It says it is unable to say if or when its power plan might deliver a reduction in energy prices, but the biggest shock of all might be what it means for households, and the consumer energy resources (CER) that they might want to own – rooftop PV, home batteries and electric vehicles.

Basically, it assumes that the growth of CER and the electrification of home heating, cooling and other gas use is stopped.

The dominance of the grid is retained, initially by the big utilities who have so comprehensively screwed consumers in recent years, and then by big government, who will have to be the owners of the nuclear plants because no private investor will risk its money on the technology.

Some in the industry are describing this as an effective declaration of war against household solar and consumer resources on behalf of the fossil fuel industry and nuclear ideologues – a triumph of big government over the rights and opportunities of individual households and businesses.

Federal energy minister Chris Bowen has seized on this, and held a press conference over the weekend with the head of the Smart Energy Council to underline the fact that rooftop solar systems may have to be heavily curtailed – switched off, in effect, on a daily basis to accommodate Dutton’s nuclear plans.

This is supported by the likes of Tesla, which in a late submission to the federal nuclear inquiry sent on Friday says that rooftop PV will have to “severely curtailed” to accomodate nuclear power. Tesla says there is no room on the main grid for more than 2 gigawatts of “baseload power”.

But, first, a recap on what the Coalition has said it will do to accommodate its proposed fleet of 14 gigawatts of nuclear power capacity.

It has made clear it will scrap Australia’s near term Paris climate target, and delay any meaningful emission cuts until the 2040s because it wants to keep burning coal and gas, rather than installing wind, solar and storage.

It has vowed to cancel at least half of the proposed offshore wind zones, and rip up contracts signed by the government.

The Coalition’s own modelling suggests that the roll out of large scale wind and solar will be slowed to a crawl, but it offers no explanation as to how energy reliability will be maintained when it seeks to force two thirds of the country’s ageing and increasingly decrepit coal fired power station to stay on line until the 2040s.

We now know it will cost NSW up to $450 million to keep half of the 42-year-old Eraring coal generator on line for an extra two years – so how much will it cost to extend the life of an entire fleet of similarly aged generators, some even older, for another decade?
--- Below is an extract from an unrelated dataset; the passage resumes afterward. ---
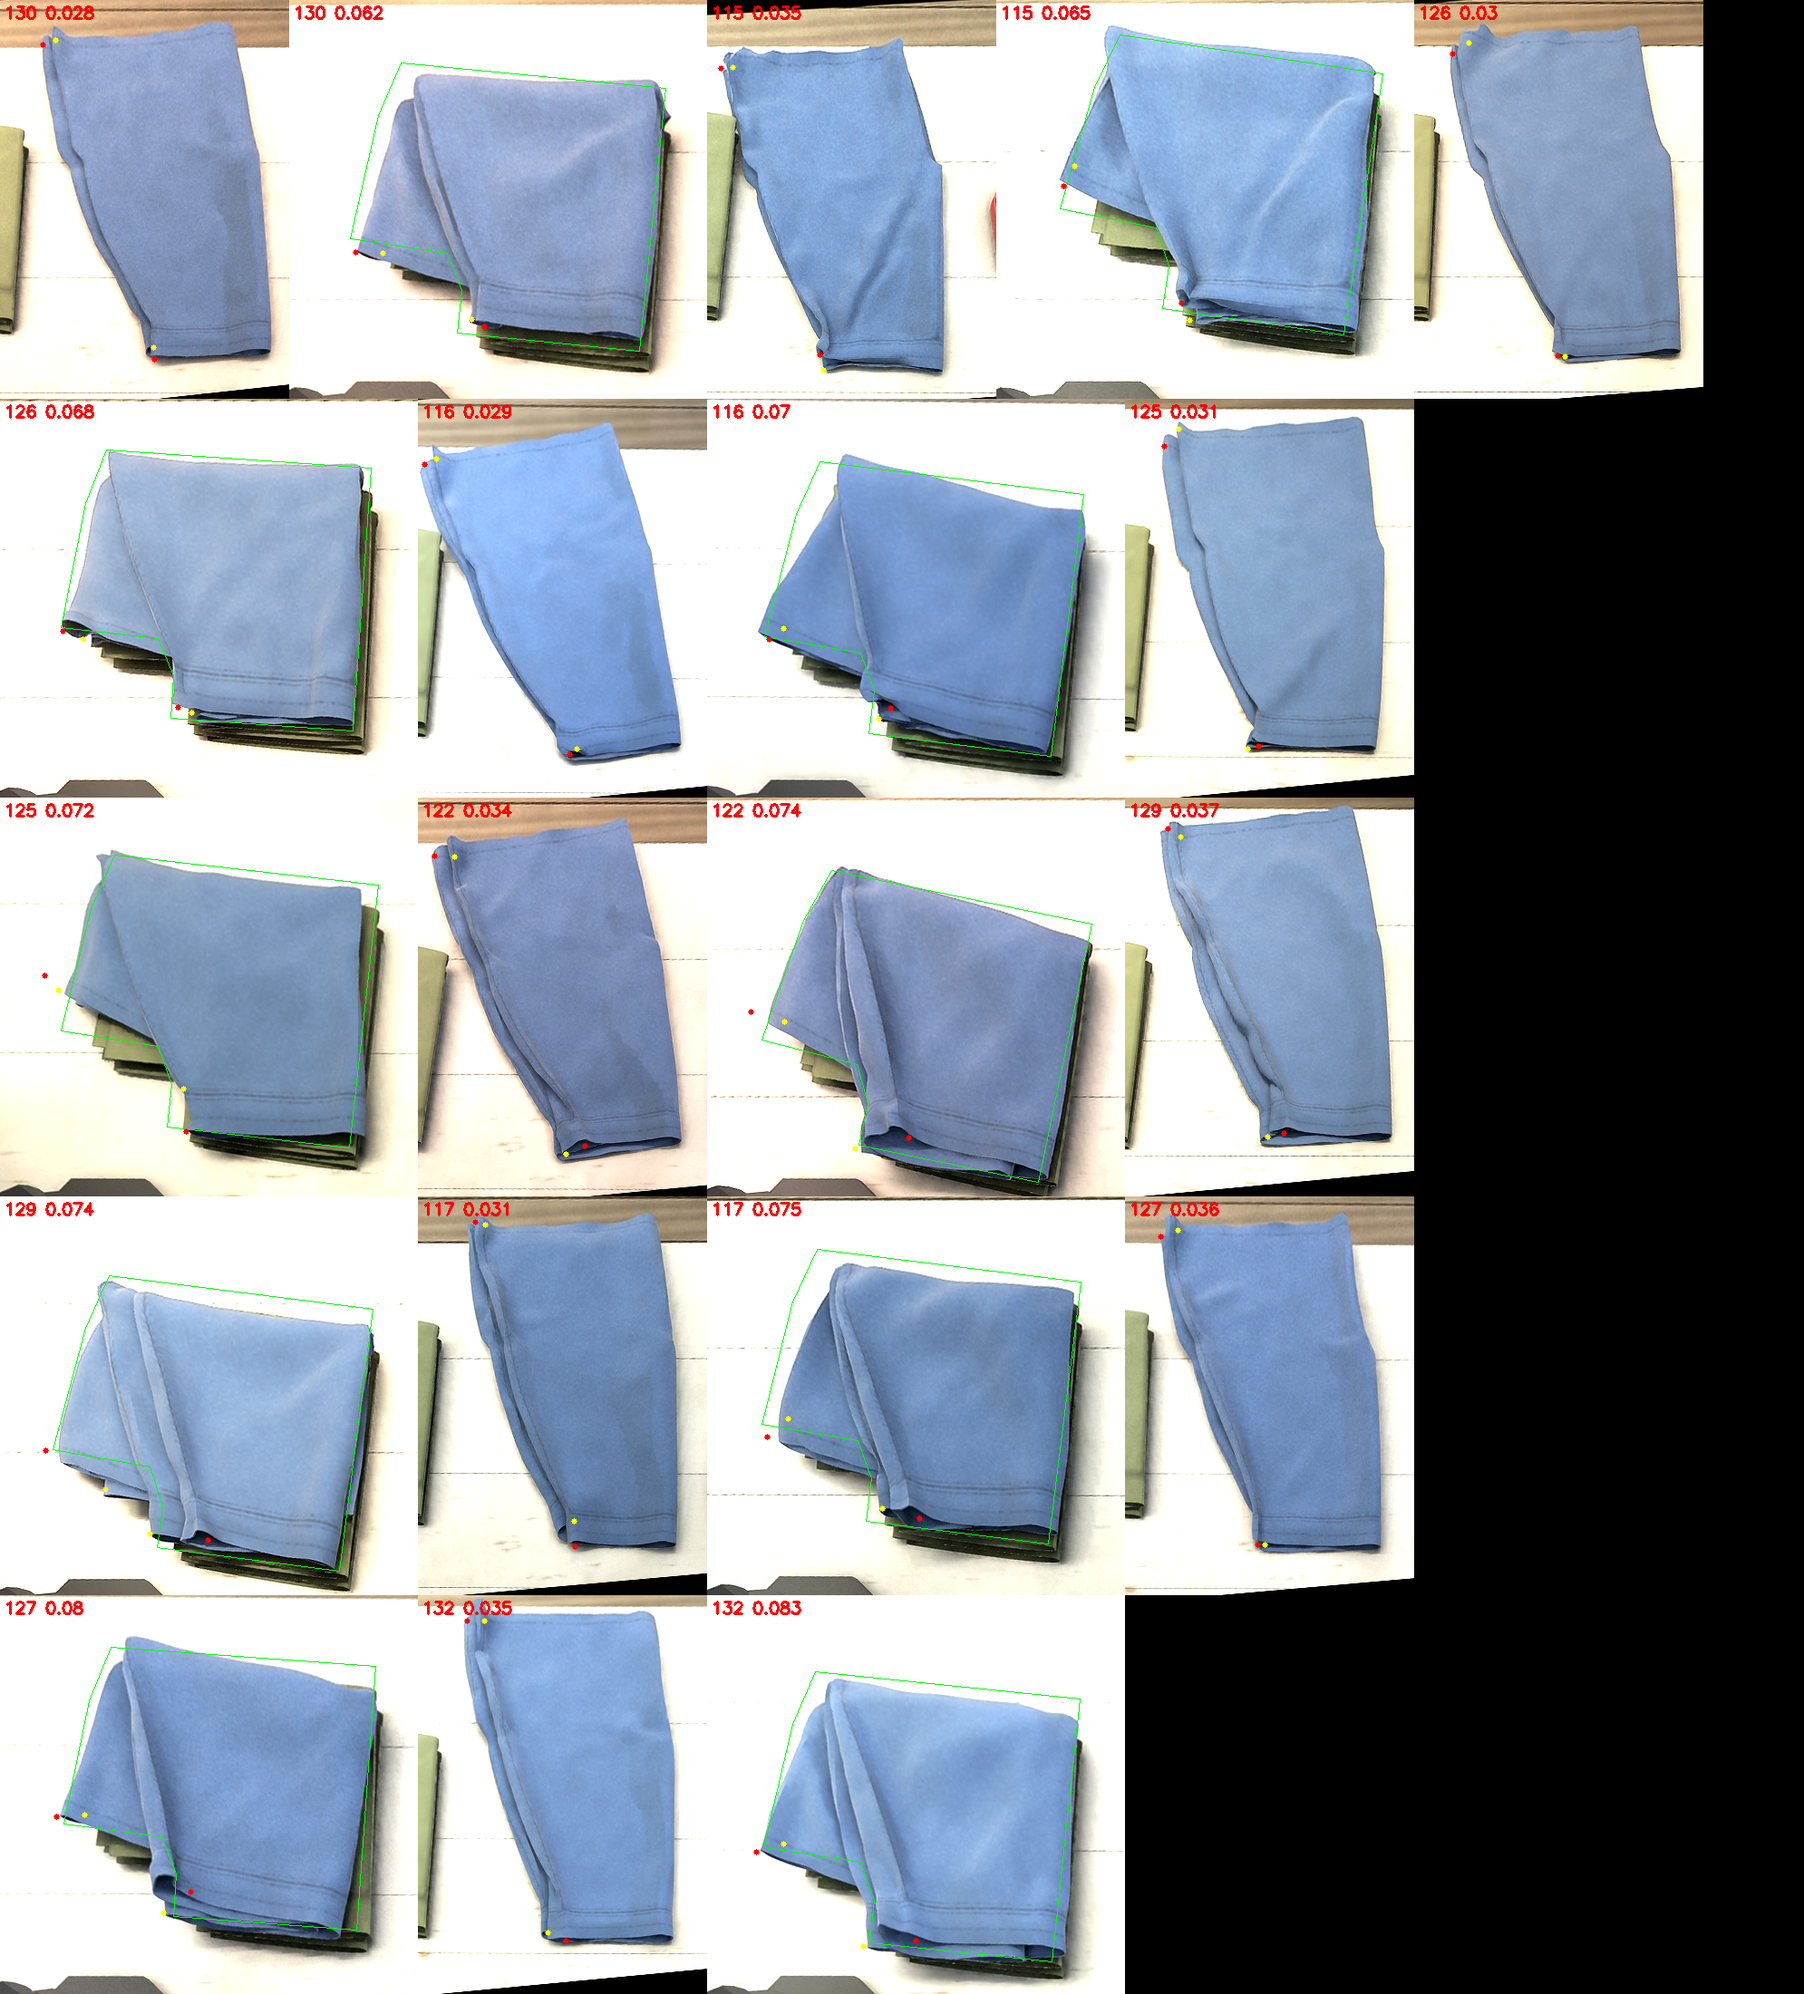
The Coalition doesn’t say.

The Coalition claims nuclear will cost $264 billion less than Labor’s renewable focused plan. But its own modelling makes clear this is not the case, and that number comes from comparing two completely different scenarios.

And on a like for like basis, the difference is much smaller, just $64 billion, and that number is rubbery at best is only because it models 13.2 GW of new nuclear built at a cost of just $140 billion, even though it is costing the UK, with a nuclear arsenal and long established civilian nuclear industry, $92 billion to build a single 3.2 GW nuclear plant.

The Coalition has refused to say how, or even if, consumer prices will fall given the greater dependence on expensive and polluting fossil fuel generation over the next two decades, followed by the construction of the most expensive source of generation, nuclear.

But its own modelling depicts a dystopian future that should concern all households. It assumes significantly less electricity production, suggests a much smaller economy and a slow take up of electrification and electric vehicles.

This is critically important. Almost every energy expert in the country predicts that more than half of all electricity production by the 1940s will come from consumers themselves – through rooftop solar, smart appliances and supported by household batteries and EVs that will provide crucial support for the grid.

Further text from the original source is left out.